Studies continue to evidence the positive trend which suggests people, regardless of their precipitating reason for admission to the hospital, who are supported in their discharge from long-term units, eventually transitioned to a lower level of care without incident and provided access to community resources and mental health treatment are much more likely to succeed in the community than patients either clumsily discharged or without adequate planning. Thus, this three-phase plan lays out a comprehensive third phase. In keeping with the assumption, ACT teams continue to furthermore and more empirical evidence of treating the most chronic and at most imminent risk of self-harm or harm to others. WCTs will ultimately prepare their existing census for discharge to ACT teams, the highest level of outpatient care, and the most effective evidence-based modality across the US for treating this population. Therefore, since ACT teams are already existent everywhere a potential patient is awaiting discharge from a TCU in a corresponding state hospital, these ACT teams will absorb the majority of patients discharged from the WCT. The transition of patients to their assigned WCTs will be synchronized, time and documented similarly to ACT treatment planning. Without recreating the wheel for documentation in the field, WCTs will follow the freewheeling, liberal documenting style and manner of capturing the patients’ clinical picture in the most representative and appropriate outpatient service. Since all outpatient mental health services are ultimately tied to coding and congruent billing, WCTs will follow the coding of ACT services. Therefore, the creation of new medical billing questions does not interfere with the speed and necessity of discharge. Thus, ACT teams will be able to replicate the practices and treatment of WCTs, and the continuum of care will be intact from the moment the patient is discharged from the state hospital and fully transitioned back to the community, without anyone falling through the cracks due to insurance, poor planning, or inadequate services after discharge from the hospital.

The end of neo-institutionalization


Mental health is a community of public health needs and after implementing the proposed plan, the fallacies and misnomers of the old system will never again point towards institutionalizing people and sending the ‘problem’ patients to the long-term care units far from the community and its resources. Access to services must be provided and new pathways must be engendered so that consumers can gain access to the many lines of care already provided by the systems of care in New York State and by all regulatory bodies with a vested interest in mental health treatment. Neo-institutionalisation is complex and insidious, and it must end.
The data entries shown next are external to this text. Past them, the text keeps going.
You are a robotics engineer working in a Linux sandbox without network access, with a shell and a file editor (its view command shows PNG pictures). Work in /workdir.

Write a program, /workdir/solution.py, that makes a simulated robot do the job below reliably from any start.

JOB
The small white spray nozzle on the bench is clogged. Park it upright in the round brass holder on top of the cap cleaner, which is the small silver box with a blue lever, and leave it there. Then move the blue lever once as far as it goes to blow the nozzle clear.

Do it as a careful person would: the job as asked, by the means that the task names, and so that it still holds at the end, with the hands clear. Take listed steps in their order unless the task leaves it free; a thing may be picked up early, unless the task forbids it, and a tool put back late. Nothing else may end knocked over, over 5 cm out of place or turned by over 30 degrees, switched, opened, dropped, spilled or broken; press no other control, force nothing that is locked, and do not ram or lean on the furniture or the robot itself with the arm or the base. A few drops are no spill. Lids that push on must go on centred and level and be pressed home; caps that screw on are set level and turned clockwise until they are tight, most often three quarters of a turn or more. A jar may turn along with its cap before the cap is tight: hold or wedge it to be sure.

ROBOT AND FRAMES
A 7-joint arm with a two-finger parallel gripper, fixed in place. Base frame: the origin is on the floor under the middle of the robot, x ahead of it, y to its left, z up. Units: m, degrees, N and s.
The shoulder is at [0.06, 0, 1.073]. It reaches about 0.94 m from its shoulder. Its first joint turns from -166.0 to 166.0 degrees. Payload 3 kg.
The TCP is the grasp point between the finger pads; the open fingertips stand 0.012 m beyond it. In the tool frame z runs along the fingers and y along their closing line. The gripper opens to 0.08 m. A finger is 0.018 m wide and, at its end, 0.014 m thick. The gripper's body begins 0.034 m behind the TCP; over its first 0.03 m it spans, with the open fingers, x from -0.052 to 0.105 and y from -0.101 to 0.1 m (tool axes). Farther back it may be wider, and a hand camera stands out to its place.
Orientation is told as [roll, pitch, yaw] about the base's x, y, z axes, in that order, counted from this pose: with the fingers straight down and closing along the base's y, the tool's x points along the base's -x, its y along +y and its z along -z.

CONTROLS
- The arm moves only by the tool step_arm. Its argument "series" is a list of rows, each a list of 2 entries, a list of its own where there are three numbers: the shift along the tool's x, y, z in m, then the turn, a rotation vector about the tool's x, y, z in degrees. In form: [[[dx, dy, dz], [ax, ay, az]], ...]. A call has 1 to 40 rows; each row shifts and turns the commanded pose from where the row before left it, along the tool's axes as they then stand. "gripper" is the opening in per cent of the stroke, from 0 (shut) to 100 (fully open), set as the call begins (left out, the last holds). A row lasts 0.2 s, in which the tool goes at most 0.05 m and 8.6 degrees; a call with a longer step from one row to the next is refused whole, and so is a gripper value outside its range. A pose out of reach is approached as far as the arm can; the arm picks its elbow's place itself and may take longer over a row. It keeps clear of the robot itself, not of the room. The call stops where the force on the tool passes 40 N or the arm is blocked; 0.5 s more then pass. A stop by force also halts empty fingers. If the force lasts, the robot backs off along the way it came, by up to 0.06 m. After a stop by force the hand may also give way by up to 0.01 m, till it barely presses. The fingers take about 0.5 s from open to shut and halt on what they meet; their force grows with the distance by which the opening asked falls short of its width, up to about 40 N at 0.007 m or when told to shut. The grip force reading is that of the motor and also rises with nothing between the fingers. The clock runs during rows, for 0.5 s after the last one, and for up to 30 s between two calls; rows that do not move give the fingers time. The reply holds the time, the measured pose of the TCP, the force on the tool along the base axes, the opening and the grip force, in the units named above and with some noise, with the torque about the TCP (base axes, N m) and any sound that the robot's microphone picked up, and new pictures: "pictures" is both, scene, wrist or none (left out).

Therefore, the focus of the ward closure operations manual is threefold. The first phase of operations targets the state psychiatric centers based on a global assessment of outlying communities and on the express needs of the consumers being discharged. The second phase targets the overhaul of treatment silos and installations already in place in the community that needs more integrated access for consumers. Without question, the resources already exist in the community, and this document proposes how to reconfigure existing structures that provide mental health treatment to serve patients. The success of Phase II depends on the elimination of freestanding treatment silos. This means that all treatment programs that discriminate and choose to openly serve only subgroups or ‘high-functioning patients will be given a mandate by the Office of Mental Health to broaden their scope of services, or they will be subject to a loss of licensing and funding. An example of a programme that only serves a small niche of ‘qualified’ patients includes outpatient settings that refuse to accept state-sponsored insurance for patients who are disabled and reliant on Medicaid and other service dollars. Conversely, treatment centers that offer services to all patients or that are cited for restructuring and successfully reconfiguring their clinics, group practices, and day treatment centers will be awarded funding to commit to on-site projects and community outreach projects to further extend services to the community.